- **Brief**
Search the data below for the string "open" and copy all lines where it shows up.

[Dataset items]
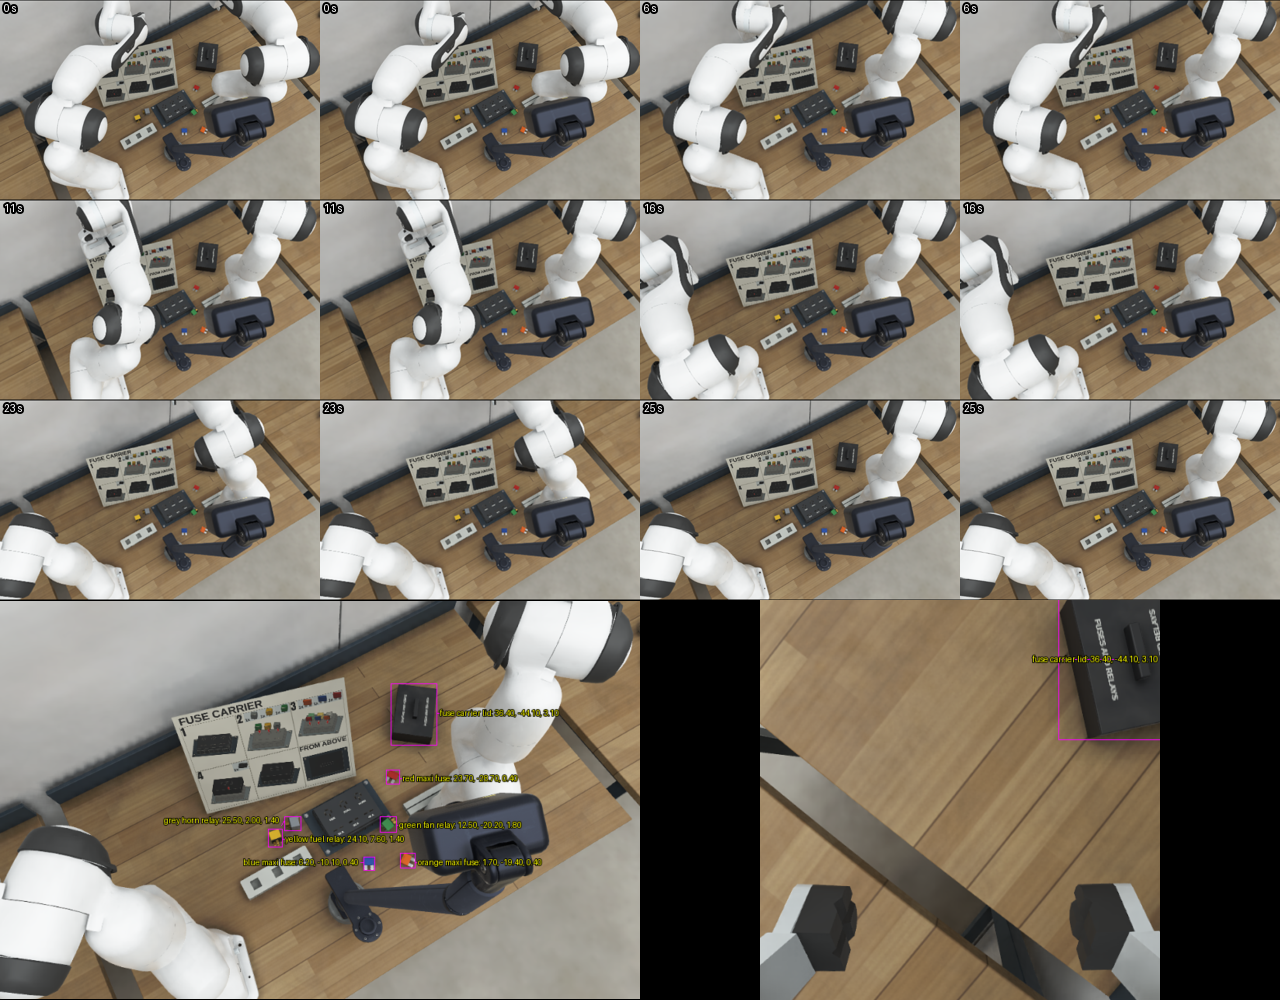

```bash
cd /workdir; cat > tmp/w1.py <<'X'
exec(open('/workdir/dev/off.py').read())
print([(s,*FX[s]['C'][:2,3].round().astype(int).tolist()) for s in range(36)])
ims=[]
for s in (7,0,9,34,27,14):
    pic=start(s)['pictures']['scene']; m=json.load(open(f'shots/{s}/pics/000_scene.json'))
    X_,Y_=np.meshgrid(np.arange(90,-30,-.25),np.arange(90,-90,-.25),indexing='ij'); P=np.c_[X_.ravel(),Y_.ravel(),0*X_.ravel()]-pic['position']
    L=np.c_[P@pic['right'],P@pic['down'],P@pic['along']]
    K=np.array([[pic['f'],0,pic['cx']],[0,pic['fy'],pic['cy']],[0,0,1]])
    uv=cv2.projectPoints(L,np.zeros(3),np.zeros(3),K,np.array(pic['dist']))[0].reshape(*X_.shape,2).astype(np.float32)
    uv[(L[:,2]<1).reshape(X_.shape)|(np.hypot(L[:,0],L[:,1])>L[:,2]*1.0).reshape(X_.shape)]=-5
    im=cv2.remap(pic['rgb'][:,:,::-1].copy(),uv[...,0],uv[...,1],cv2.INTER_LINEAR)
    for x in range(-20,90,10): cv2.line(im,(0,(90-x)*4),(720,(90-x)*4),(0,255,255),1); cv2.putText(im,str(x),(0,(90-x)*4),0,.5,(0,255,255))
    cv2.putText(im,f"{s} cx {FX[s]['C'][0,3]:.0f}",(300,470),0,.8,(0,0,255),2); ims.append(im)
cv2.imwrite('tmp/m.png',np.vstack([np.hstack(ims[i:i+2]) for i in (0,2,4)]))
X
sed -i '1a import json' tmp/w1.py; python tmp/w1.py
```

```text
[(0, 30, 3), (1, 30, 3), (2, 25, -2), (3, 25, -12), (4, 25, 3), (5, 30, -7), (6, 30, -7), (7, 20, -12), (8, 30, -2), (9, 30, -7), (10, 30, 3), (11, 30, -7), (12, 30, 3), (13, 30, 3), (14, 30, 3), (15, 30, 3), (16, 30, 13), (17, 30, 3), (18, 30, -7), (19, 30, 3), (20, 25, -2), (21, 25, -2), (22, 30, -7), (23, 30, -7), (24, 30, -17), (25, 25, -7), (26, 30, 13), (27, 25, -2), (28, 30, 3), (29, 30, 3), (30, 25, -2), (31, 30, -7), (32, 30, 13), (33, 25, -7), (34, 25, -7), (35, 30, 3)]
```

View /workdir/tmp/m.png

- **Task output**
exec(open('/workdir/dev/off.py').read())
    pic=start(s)['pictures']['scene']; m=json.load(open(f'shots/{s}/pics/000_scene.json'))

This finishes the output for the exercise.